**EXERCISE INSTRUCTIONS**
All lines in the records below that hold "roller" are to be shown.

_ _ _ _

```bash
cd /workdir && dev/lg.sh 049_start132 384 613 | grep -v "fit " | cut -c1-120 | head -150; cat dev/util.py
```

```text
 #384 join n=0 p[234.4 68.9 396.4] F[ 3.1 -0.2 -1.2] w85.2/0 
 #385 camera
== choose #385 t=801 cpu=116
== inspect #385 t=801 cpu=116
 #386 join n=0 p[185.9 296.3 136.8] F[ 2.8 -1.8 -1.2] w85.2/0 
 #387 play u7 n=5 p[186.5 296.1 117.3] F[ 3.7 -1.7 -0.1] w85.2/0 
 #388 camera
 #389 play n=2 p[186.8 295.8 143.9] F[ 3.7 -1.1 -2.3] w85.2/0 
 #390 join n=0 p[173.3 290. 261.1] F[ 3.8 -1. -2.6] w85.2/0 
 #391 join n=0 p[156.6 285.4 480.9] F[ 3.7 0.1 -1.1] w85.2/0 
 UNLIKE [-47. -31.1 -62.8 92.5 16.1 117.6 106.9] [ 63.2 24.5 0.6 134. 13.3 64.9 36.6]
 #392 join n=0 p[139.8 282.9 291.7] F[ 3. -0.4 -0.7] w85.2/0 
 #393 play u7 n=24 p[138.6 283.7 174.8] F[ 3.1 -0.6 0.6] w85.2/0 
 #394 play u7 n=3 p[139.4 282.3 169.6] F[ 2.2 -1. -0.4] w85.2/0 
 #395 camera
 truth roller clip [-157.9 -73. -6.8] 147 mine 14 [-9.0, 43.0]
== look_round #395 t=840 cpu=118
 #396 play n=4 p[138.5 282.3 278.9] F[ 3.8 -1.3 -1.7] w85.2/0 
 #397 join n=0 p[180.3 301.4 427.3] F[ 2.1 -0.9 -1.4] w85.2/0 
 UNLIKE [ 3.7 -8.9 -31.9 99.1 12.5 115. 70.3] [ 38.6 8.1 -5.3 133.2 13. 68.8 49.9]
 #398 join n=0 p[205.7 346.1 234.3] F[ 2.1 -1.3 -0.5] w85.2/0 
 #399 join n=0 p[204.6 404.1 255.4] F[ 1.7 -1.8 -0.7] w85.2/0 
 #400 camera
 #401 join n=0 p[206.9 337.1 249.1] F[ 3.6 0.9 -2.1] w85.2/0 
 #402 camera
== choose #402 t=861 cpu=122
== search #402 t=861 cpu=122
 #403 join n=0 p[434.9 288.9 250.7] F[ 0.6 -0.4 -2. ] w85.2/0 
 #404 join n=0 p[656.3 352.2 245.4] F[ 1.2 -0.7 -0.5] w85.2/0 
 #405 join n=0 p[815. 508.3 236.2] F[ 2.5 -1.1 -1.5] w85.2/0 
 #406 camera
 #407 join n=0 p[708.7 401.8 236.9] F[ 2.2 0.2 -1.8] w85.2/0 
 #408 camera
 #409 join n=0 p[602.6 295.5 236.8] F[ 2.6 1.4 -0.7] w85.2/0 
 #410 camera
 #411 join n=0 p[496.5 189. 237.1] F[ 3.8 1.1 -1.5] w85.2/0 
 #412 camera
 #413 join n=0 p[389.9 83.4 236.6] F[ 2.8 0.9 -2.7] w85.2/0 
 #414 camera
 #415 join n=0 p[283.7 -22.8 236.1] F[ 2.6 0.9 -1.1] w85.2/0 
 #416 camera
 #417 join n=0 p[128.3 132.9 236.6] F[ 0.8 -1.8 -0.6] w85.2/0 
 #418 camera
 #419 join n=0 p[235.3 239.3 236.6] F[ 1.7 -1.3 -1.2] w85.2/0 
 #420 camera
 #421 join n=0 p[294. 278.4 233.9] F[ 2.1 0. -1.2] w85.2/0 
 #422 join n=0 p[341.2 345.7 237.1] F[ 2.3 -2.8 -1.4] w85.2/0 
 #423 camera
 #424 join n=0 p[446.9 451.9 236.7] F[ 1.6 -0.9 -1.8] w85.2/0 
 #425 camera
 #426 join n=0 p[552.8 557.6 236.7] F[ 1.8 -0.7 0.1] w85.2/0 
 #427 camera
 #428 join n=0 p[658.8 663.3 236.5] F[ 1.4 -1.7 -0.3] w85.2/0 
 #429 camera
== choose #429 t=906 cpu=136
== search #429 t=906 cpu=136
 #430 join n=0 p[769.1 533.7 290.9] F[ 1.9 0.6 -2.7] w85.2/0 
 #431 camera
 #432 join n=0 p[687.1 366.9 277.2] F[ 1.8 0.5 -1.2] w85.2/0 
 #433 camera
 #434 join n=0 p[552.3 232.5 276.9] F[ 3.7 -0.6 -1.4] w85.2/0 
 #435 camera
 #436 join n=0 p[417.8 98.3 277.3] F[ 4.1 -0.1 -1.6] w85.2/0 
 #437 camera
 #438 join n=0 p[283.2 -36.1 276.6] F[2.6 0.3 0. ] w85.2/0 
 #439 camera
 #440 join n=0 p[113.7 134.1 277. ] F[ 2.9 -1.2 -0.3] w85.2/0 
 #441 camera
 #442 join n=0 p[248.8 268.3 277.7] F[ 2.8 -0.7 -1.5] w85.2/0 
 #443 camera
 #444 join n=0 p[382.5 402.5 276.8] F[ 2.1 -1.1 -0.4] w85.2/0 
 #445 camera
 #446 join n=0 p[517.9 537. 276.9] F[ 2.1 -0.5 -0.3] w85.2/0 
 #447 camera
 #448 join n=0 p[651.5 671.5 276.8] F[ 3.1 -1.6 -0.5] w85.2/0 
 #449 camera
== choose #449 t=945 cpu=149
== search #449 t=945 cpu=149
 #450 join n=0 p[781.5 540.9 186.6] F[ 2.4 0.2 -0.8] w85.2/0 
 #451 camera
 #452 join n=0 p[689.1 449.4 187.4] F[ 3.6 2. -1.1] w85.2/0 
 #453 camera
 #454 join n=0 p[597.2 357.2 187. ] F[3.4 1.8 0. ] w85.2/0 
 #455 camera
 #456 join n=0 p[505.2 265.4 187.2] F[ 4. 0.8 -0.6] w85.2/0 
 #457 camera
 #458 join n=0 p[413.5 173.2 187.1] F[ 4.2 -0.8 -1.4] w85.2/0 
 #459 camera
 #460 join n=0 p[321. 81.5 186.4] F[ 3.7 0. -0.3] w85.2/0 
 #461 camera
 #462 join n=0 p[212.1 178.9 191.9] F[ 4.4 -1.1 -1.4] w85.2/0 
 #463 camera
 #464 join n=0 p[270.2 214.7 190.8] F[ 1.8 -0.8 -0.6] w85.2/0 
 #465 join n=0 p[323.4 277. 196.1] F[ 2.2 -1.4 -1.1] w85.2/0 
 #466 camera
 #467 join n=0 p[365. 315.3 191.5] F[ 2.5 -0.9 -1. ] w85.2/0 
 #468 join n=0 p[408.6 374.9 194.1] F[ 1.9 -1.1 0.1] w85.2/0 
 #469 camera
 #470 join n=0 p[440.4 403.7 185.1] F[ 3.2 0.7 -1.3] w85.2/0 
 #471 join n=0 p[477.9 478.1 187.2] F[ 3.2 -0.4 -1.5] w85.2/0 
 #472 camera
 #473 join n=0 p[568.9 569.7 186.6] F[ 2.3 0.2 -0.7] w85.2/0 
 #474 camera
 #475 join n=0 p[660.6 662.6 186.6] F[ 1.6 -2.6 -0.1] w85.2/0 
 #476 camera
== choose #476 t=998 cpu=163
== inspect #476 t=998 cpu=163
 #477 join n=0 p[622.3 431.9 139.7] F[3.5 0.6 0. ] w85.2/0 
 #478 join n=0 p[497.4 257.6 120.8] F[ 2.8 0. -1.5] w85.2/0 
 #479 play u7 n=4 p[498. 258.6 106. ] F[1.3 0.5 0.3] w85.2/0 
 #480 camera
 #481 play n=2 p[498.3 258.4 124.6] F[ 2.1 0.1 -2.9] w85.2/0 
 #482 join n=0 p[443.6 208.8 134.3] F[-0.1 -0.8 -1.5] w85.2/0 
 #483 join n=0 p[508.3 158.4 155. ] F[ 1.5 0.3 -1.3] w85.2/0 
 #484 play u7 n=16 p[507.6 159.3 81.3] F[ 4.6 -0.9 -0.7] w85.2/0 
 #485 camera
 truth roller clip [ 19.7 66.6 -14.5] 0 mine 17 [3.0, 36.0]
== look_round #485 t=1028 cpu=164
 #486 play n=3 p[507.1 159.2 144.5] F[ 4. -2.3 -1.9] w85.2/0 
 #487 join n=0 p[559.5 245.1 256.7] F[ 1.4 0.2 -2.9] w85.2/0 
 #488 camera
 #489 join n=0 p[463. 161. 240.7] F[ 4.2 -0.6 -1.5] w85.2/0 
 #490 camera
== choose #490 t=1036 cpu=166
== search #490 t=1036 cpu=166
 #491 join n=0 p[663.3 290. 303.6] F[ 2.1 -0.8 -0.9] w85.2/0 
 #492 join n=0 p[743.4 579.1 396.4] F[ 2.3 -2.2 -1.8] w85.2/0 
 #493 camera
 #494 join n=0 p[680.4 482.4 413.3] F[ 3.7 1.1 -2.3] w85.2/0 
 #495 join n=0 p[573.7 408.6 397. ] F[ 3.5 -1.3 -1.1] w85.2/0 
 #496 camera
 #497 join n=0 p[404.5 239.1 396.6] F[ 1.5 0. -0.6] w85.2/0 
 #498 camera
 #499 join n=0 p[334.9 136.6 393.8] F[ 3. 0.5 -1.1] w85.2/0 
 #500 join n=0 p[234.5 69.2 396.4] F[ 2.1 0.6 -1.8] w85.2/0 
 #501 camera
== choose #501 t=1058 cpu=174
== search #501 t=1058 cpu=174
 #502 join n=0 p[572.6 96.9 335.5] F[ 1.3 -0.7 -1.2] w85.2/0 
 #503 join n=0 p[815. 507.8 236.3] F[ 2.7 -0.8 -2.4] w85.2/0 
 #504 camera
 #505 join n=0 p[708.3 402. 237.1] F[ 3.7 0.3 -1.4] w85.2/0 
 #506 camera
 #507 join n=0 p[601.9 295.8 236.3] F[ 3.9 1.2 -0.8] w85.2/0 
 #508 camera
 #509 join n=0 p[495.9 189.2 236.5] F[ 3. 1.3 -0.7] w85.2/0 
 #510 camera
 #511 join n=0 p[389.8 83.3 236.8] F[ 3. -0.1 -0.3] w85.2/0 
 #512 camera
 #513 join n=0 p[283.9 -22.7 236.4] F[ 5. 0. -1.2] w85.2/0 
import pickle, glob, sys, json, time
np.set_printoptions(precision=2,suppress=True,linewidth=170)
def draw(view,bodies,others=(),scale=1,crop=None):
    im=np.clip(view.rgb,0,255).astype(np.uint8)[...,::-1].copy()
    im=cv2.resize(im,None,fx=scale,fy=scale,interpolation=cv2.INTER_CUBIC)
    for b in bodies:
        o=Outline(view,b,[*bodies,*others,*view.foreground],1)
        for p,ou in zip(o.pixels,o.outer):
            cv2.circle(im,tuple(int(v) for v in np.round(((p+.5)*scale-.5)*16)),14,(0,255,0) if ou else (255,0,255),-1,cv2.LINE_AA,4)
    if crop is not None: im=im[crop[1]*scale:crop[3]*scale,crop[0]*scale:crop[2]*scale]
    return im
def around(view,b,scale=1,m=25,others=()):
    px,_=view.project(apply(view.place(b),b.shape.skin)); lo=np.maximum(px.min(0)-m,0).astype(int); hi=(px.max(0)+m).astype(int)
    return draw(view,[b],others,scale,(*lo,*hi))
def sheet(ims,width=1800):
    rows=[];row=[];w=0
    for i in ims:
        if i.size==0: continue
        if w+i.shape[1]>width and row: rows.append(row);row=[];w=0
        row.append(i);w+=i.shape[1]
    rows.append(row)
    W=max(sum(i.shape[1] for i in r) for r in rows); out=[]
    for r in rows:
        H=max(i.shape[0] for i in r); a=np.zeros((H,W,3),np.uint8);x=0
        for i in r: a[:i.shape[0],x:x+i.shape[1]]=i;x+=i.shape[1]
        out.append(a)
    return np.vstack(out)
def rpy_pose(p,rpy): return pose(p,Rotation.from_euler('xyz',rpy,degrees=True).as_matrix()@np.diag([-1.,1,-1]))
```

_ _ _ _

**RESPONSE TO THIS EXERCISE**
 truth roller clip [-157.9 -73. -6.8] 147 mine 14 [-9.0, 43.0]
 truth roller clip [ 19.7 66.6 -14.5] 0 mine 17 [3.0, 36.0]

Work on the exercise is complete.